Park-and-Ride Facility Location Selection under Nested Logit Demand Function

TL;DR

This paper extends the park-and-ride facility location problem by incorporating a nested logit demand model to better reflect real-world choice behavior, and develops efficient algorithms to solve large-scale instances exactly.

Contribution

It introduces a nested logit demand model for P&R location problems and proposes two computational methods, neighborhood search and randomized rounding, for large-scale optimization.

Findings

Methods solve 1,000 medium-scale instances rapidly.

Achieve exact optimality 10,000 times faster than previous MNL-based methods.

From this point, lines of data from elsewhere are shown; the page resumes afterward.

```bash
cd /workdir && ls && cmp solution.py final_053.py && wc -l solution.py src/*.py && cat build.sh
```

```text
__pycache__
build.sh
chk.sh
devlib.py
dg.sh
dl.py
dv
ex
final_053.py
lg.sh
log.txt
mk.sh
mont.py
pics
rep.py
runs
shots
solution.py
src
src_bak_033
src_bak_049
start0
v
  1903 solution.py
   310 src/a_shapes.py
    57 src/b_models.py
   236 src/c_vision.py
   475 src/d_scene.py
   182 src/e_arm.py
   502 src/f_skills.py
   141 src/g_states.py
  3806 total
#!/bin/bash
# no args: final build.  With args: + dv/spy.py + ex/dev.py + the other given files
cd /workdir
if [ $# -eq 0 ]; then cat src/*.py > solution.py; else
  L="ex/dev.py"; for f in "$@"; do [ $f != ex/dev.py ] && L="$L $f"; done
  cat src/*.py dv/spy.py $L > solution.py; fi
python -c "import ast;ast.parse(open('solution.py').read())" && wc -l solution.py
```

Highlight differences between MNL and NL models in P&R context.

Abstract

Park-and-ride facilities are car parks where users can transfer to public transportation. Commuters can use P&R facilities or choose to travel by car to their destinations, and individual choice behavior is assumed to follow a logit model. The P&R facility location problem identifies locations for a fixed number of P&R facilities from among potential locations such that the number of users of the P&R facilities is maximized. This problem has previously been formalized under a multinomial logit demand function. However, as it imposes the strong condition of the independence of irrelevant alternatives, the MNL model is unable to represent the real-world P&R facility location problem exactly. Respecting the nested structure of individual choice behavior, we generalize the MNL model to a nested logit model and develop two computational methods -- neighborhood search and randomized rounding -- to solve large-scale P&R facility location problems under the NL demand function. The neighborhood search method first finds one feasible solution and then improves the feasible solution to the next one along an edge of the polyhedron whose vertices are the feasible solutions. The neighborhood search method is randomized to create an adaptive randomized rounding procedure. Computational experiments verified that the computational methods were able to solve the nonlinear optimization problem under the NL demand function on 1,000 medium-scale instances to exact optimality rapidly. Specifically, the methods were verified to solve the MNL model to exact optimality 10,000 times faster than the mixed integer linear programming formulation described in the literature. We performed additional computational experiments to assess the performance of our computational methods on a variety of large-scale instances. Our computational analysis also elucidates the difference between the MNL and NL models.